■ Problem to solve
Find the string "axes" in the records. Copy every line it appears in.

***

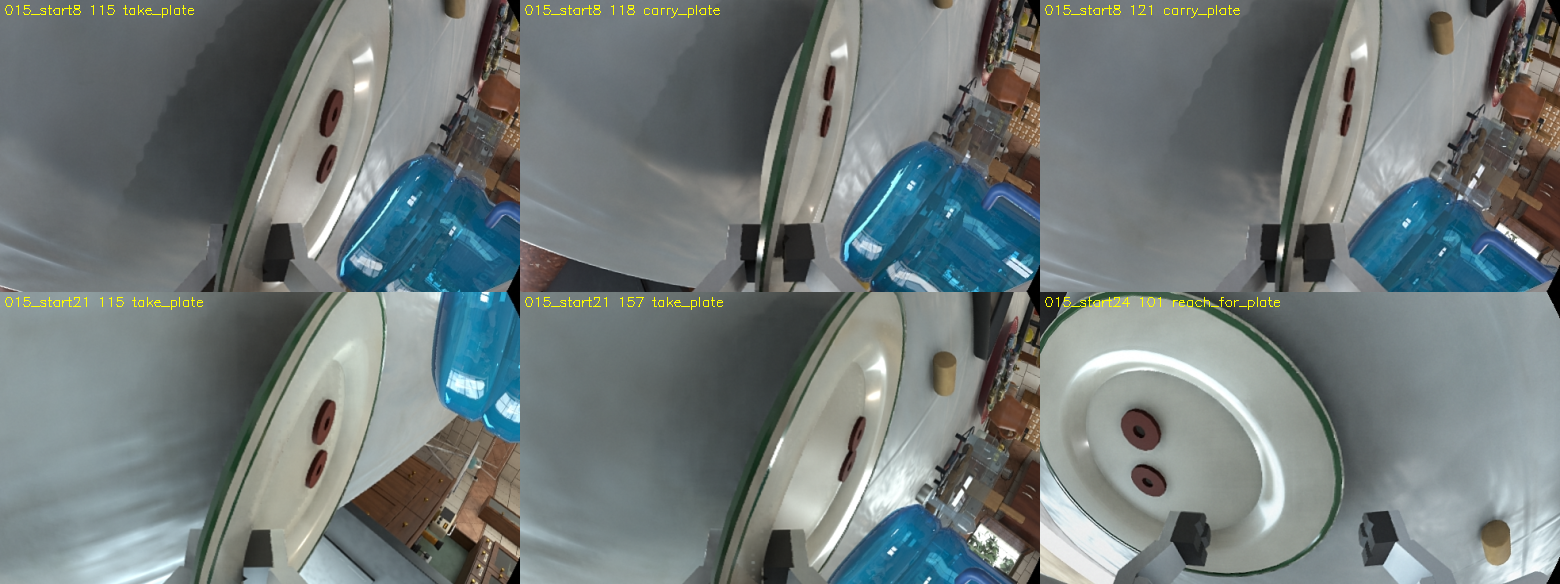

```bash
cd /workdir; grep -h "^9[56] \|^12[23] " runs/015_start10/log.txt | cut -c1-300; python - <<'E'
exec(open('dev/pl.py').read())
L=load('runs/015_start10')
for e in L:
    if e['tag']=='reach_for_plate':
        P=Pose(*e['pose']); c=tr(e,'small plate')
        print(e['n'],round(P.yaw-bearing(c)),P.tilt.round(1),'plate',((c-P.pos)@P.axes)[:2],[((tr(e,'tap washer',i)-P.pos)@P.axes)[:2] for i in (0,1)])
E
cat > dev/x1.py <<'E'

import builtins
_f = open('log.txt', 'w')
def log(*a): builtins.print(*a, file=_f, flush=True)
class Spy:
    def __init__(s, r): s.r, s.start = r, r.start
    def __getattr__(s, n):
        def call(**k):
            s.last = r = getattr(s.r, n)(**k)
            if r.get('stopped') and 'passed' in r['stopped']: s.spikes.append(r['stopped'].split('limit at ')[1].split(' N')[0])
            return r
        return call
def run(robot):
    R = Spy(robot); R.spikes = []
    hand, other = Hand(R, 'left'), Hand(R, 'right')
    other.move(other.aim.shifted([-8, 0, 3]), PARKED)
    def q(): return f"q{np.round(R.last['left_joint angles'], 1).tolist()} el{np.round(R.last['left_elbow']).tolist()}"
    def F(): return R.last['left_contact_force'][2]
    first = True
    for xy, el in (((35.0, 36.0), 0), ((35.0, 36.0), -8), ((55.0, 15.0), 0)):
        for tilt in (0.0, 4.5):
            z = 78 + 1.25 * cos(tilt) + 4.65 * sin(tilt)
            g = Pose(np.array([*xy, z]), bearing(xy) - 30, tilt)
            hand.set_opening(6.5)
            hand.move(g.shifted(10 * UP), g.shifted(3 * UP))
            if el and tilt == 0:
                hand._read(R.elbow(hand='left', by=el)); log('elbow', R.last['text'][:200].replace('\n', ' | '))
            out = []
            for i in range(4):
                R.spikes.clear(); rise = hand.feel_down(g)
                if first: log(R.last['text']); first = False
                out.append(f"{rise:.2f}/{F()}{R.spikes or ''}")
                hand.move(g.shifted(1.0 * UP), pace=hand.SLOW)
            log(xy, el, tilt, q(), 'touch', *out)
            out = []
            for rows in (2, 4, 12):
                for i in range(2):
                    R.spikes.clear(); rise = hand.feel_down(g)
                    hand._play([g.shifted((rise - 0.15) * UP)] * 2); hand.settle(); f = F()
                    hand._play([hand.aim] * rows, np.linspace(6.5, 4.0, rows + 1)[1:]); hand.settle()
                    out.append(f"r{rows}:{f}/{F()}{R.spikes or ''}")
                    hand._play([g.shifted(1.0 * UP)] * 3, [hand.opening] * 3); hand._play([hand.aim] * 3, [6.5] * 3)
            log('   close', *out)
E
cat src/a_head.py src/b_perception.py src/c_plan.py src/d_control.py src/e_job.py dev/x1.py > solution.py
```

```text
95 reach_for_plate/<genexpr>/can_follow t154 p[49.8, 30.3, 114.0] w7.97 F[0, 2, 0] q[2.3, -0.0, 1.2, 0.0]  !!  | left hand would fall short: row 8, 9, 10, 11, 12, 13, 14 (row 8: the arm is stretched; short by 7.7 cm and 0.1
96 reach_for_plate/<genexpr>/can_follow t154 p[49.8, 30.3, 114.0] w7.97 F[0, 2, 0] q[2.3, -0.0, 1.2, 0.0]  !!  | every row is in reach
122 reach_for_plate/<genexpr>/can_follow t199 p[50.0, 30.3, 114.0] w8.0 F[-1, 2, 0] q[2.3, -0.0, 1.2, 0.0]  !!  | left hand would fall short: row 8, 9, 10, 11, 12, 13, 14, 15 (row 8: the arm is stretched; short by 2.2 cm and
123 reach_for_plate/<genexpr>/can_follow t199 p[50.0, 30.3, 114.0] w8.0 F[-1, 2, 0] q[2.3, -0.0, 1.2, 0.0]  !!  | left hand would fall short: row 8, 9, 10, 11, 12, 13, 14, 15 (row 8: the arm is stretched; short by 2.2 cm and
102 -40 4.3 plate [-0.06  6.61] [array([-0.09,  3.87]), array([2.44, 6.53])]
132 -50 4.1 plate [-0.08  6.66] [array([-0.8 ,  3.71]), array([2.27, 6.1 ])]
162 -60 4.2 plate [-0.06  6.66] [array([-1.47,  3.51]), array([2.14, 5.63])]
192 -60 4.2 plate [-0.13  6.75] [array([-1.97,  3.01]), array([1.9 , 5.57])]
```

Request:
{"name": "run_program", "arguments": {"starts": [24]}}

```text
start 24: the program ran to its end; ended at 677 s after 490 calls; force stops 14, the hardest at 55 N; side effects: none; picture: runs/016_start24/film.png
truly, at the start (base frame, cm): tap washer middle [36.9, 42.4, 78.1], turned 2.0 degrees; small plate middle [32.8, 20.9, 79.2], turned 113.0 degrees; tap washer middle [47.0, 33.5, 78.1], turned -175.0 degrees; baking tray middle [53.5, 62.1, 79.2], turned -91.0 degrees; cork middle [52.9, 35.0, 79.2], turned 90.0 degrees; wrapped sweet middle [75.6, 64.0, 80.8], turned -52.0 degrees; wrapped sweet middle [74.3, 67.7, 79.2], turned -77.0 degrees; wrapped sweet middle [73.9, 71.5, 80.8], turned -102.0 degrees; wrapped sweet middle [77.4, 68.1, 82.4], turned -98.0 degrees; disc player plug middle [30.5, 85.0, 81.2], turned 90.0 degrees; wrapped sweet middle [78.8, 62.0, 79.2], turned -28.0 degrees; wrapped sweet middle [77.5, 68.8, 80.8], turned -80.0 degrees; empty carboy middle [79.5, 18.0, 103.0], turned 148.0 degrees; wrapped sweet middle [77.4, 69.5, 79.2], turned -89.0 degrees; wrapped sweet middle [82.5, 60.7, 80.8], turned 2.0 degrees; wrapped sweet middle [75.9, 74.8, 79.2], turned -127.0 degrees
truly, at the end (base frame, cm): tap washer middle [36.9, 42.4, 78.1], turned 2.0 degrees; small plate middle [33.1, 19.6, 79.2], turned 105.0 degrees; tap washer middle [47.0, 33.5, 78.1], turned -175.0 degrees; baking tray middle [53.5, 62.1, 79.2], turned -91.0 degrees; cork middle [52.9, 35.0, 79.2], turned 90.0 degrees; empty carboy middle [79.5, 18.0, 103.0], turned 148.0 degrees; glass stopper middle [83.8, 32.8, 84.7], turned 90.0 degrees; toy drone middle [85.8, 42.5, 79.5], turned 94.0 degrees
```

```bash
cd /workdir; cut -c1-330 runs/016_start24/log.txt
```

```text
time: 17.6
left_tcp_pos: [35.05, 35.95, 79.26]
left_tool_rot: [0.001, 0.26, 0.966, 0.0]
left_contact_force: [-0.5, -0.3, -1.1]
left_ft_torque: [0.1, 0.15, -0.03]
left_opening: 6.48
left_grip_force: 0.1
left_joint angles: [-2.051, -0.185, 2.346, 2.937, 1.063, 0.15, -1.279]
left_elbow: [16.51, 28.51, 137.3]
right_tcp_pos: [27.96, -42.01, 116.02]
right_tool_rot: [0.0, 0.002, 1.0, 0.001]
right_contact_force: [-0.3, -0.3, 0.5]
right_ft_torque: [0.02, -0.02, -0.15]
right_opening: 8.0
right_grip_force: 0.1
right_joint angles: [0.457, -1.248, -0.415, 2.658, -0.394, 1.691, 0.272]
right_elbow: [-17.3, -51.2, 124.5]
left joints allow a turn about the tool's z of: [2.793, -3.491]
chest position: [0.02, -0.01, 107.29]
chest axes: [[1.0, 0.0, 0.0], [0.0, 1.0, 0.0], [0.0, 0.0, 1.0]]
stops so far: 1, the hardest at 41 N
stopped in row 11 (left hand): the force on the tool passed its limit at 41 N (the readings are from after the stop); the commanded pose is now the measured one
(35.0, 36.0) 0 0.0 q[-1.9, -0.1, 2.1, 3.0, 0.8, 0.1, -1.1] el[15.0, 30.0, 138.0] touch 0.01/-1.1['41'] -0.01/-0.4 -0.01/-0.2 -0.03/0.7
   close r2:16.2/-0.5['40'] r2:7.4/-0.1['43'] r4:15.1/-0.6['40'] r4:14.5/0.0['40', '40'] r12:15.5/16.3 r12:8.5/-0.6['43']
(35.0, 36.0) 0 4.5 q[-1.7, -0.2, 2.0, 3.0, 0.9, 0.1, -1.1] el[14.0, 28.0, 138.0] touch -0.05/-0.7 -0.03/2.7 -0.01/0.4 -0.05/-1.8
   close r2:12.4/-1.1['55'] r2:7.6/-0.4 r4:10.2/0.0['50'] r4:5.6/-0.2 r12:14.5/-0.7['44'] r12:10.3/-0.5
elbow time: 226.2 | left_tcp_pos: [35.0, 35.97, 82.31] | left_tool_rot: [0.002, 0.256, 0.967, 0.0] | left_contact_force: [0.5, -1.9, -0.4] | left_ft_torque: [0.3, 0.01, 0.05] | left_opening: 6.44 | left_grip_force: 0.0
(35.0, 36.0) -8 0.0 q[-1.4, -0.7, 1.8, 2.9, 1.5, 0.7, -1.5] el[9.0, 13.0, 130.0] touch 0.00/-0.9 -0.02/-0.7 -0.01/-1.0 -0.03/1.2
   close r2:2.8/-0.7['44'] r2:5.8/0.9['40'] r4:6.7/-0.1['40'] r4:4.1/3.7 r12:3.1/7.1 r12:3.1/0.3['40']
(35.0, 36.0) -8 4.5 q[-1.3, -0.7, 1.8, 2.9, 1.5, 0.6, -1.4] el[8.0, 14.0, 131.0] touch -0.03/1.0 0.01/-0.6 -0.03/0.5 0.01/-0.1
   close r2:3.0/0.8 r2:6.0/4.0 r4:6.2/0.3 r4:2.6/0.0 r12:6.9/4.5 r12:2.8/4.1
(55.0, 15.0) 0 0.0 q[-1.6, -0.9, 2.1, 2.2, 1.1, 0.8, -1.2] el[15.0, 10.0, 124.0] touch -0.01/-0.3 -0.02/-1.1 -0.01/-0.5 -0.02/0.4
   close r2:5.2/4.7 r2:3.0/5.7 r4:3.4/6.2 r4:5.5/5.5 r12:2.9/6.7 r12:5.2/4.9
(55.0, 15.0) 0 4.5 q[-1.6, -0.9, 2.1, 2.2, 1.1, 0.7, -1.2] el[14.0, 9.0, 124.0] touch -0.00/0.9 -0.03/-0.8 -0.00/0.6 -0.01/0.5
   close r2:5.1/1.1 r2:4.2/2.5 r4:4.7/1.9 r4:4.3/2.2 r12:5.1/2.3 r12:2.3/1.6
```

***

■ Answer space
        print(e['n'],round(P.yaw-bearing(c)),P.tilt.round(1),'plate',((c-P.pos)@P.axes)[:2],[((tr(e,'tap washer',i)-P.pos)@P.axes)[:2] for i in (0,1)])
chest axes: [[1.0, 0.0, 0.0], [0.0, 1.0, 0.0], [0.0, 0.0, 1.0]]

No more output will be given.